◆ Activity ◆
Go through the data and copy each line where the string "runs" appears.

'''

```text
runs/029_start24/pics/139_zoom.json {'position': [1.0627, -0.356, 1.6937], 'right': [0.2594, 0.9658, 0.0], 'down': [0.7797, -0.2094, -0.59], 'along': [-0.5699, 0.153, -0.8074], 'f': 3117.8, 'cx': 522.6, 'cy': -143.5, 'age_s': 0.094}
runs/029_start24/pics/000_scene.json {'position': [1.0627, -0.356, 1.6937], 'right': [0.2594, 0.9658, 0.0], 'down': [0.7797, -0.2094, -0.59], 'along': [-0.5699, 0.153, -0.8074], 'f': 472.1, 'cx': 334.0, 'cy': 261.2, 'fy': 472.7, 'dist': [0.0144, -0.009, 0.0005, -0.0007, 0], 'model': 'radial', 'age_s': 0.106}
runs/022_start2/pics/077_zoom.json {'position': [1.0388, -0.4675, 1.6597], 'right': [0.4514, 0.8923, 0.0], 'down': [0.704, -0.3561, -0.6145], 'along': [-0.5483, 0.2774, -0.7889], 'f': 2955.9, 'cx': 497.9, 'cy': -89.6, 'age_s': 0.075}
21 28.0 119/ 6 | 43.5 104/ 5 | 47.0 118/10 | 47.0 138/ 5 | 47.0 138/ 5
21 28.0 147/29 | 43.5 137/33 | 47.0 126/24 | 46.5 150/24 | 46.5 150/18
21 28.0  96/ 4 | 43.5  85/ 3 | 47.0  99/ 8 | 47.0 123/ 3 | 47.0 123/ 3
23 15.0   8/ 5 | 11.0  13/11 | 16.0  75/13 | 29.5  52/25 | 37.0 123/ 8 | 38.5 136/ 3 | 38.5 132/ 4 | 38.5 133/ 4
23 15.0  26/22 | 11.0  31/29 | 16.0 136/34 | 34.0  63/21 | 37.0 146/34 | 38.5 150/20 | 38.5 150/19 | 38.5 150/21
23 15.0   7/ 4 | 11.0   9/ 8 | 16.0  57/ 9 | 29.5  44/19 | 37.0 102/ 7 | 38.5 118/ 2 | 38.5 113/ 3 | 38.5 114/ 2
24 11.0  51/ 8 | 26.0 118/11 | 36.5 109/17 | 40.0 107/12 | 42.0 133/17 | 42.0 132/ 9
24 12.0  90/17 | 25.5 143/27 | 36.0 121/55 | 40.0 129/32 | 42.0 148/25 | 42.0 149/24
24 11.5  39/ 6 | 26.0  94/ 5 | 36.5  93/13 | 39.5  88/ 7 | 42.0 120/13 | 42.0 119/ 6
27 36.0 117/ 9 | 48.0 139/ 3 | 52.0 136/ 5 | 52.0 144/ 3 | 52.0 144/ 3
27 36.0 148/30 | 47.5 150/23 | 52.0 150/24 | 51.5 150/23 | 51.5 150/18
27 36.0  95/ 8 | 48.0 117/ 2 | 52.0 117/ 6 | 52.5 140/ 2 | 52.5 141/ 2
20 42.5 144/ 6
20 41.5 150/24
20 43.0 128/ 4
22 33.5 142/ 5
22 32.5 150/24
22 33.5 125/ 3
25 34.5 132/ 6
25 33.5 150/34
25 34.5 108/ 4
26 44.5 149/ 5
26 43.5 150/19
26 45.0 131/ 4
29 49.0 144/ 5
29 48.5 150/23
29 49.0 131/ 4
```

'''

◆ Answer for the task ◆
runs/029_start24/pics/139_zoom.json {'position': [1.0627, -0.356, 1.6937], 'right': [0.2594, 0.9658, 0.0], 'down': [0.7797, -0.2094, -0.59], 'along': [-0.5699, 0.153, -0.8074], 'f': 3117.8, 'cx': 522.6, 'cy': -143.5, 'age_s': 0.094}
runs/029_start24/pics/000_scene.json {'position': [1.0627, -0.356, 1.6937], 'right': [0.2594, 0.9658, 0.0], 'down': [0.7797, -0.2094, -0.59], 'along': [-0.5699, 0.153, -0.8074], 'f': 472.1, 'cx': 334.0, 'cy': 261.2, 'fy': 472.7, 'dist': [0.0144, -0.009, 0.0005, -0.0007, 0], 'model': 'radial', 'age_s': 0.106}
runs/022_start2/pics/077_zoom.json {'position': [1.0388, -0.4675, 1.6597], 'right': [0.4514, 0.8923, 0.0], 'down': [0.704, -0.3561, -0.6145], 'along': [-0.5483, 0.2774, -0.7889], 'f': 2955.9, 'cx': 497.9, 'cy': -89.6, 'age_s': 0.075}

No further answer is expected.